Pennsylvania man pleads guilty to fraud over phantom Super PAC following POLITICO investigation
A series of suspicious transactions from a brand new player in the political spending space resulted in fraud charges from the Justice Department.
A Pennsylvania man on Thursday pleaded guilty to federal fraud charges following a 2020 POLITICO investigation into a super PAC that said it was spending millions of dollars in battleground Senate races but didn’t actually exist.
The Department of Justice on Thursday announced that Christopher Richardson pleaded guilty to two charges stemming from fabricated transactions from a super PAC — one count of making a “false entry in a record” for the falsities submitted to the FEC, and one count of “access device fraud” for credit card fraud. He will be sentenced in June and faces a maximum of 20 years in prison for the former charge and 10 years for the latter, but such a severe sentence is unlikely.
A separate release from the U.S. Attorney’s Office for Washington noted that the “quick fundraising and spending attracted media scrutiny, questioning the veracity of the FEC reports.”
POLITICO reported nearly four years ago on Americans for Progressive Action USA, a super PAC that presented itself as a new, major player in elections. In filings to the Federal Election Commission, the organization said it raised over $4.8 million from a small handful of unknown donors in its first quarterly campaign filing. Then it told the FEC in late April 2020 that it was imminently dropping millions on advertising in key Senate races across the country.
Such a move would have been a big splash in the world of high-dollar political spending from an entirely unknown organization.

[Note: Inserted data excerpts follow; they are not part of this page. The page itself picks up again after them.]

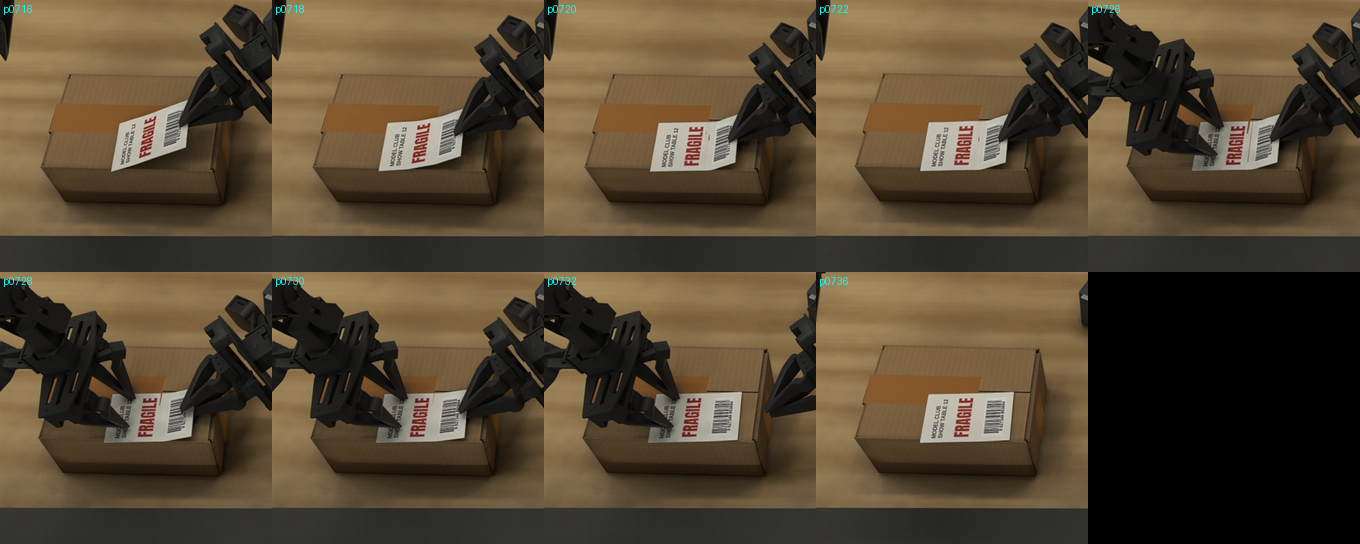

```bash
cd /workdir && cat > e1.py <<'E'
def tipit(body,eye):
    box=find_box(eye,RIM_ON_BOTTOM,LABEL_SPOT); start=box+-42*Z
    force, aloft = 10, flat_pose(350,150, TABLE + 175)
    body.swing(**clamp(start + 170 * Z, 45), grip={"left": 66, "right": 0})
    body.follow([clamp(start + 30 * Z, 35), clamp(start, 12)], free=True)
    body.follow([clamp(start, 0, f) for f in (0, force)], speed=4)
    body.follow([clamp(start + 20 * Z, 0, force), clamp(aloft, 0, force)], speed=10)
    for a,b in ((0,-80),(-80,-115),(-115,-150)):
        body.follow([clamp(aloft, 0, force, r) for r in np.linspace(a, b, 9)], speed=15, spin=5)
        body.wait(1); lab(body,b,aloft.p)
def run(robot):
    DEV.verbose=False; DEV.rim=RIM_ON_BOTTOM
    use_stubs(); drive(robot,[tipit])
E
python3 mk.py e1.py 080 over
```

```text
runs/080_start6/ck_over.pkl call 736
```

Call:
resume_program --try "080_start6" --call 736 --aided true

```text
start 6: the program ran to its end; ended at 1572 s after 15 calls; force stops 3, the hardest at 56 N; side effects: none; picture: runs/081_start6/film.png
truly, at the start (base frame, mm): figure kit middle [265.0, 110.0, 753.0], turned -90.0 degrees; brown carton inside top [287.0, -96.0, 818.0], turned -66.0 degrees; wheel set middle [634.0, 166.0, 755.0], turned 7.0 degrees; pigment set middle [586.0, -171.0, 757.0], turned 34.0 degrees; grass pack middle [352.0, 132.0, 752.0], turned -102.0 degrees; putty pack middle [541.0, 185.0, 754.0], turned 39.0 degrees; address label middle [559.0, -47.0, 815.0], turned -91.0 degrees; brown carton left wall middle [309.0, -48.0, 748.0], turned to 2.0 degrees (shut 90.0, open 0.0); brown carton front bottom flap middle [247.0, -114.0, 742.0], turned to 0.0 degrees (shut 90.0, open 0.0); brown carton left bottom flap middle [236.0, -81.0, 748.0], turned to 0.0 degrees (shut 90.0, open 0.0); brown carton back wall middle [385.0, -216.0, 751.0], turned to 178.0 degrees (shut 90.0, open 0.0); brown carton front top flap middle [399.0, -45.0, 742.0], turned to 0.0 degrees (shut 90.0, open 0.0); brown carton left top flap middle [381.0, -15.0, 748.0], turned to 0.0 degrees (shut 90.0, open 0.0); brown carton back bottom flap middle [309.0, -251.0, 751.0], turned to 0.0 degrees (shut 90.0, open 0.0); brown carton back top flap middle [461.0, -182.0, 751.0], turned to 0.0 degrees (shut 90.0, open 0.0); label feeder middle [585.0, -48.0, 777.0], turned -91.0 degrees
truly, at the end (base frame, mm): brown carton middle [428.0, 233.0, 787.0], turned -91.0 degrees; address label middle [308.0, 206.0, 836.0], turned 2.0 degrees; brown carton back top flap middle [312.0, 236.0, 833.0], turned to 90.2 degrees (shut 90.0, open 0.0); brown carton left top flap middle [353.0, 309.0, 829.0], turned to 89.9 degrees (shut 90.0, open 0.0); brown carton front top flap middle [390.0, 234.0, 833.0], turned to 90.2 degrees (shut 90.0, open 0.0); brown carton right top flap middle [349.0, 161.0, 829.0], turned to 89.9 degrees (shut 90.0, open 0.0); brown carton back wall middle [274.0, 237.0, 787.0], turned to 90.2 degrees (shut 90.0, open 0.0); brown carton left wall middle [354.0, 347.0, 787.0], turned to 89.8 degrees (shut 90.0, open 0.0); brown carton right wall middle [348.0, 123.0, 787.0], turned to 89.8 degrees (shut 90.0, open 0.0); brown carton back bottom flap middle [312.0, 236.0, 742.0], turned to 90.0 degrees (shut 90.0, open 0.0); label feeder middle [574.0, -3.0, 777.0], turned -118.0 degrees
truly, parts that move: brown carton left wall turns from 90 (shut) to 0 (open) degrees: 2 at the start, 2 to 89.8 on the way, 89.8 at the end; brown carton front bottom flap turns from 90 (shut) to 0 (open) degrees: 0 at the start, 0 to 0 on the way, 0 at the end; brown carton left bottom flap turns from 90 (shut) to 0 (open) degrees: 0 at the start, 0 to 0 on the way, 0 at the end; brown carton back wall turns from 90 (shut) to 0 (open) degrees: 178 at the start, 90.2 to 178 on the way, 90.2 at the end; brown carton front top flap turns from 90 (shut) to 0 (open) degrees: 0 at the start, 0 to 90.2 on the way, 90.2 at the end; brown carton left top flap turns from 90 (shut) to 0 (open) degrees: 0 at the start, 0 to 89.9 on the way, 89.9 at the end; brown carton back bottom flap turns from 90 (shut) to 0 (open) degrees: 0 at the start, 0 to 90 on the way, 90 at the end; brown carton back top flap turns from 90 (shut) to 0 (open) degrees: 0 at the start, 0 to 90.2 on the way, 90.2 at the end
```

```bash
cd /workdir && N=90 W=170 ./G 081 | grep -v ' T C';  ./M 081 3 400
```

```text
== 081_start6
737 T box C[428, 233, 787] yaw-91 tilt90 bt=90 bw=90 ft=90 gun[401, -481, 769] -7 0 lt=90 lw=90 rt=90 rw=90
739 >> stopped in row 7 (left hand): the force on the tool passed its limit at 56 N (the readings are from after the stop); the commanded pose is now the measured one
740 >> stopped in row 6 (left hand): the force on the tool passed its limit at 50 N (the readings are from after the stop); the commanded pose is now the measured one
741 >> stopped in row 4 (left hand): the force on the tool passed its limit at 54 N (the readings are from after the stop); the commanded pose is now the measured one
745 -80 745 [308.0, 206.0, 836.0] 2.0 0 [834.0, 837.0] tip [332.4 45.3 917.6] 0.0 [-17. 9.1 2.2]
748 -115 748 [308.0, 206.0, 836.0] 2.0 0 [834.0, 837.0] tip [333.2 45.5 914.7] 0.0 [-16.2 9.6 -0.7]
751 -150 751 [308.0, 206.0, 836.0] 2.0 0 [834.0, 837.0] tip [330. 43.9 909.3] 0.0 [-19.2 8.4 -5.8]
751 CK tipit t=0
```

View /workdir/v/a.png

But POLITICO’s reporting unveiled that AFPA and its millions in spending were, in fact, a phantom. A long list of inconsistencies — like a seemingly fabricated list of vendors creating a multi-million advertising spree and untraceable donors — called into question the validity of the group.
Richardson “used fictitious names” for the super PAC’s officers to create the organization, and the “non-existent” donations were “from several fictitious individuals,” according to the press release from the Department of Justice.
An attorney representing Richardson in the case, Jarrett Colby, declined to comment.
Once POLITICO began inquiring about the reported spending to the super PAC, the organization apparently began to cover its tracks. Email addresses linked to the super PAC began to return messages as undeliverable, and it told the FEC that it was returning its (now determined to be fake) donations, writing in memo lines it was making the refunds “due to POLITICO” and “after Montellaro” — the last name of this POLITICO reporter.
In the filing that referenced POLITICO, Richardson “falsely stated that AFPA refunded the non-existent $4.8 million in donations,” the Department of Justice said. A spokesperson for the agency declined to comment further on its investigation on Friday.
At the time, campaign finance experts contacted by POLITICO were baffled why someone would go to such great lengths — and risk criminal charges — to fabricate a super PAC. The Department of Justice’s announcement shed some light on that as well. Richardson “used the alias of one of the fictitious donors to AFPA to obtain a credit card” and made over 200 transactions.
“I cannot emphasize this enough: don’t lie to the FEC,” Sean Cooksey, the Republican chair of the FEC, said in an email. “I hope this guilty plea will be a lesson to others, and I thank the Department of Justice for their efforts in this criminal case.”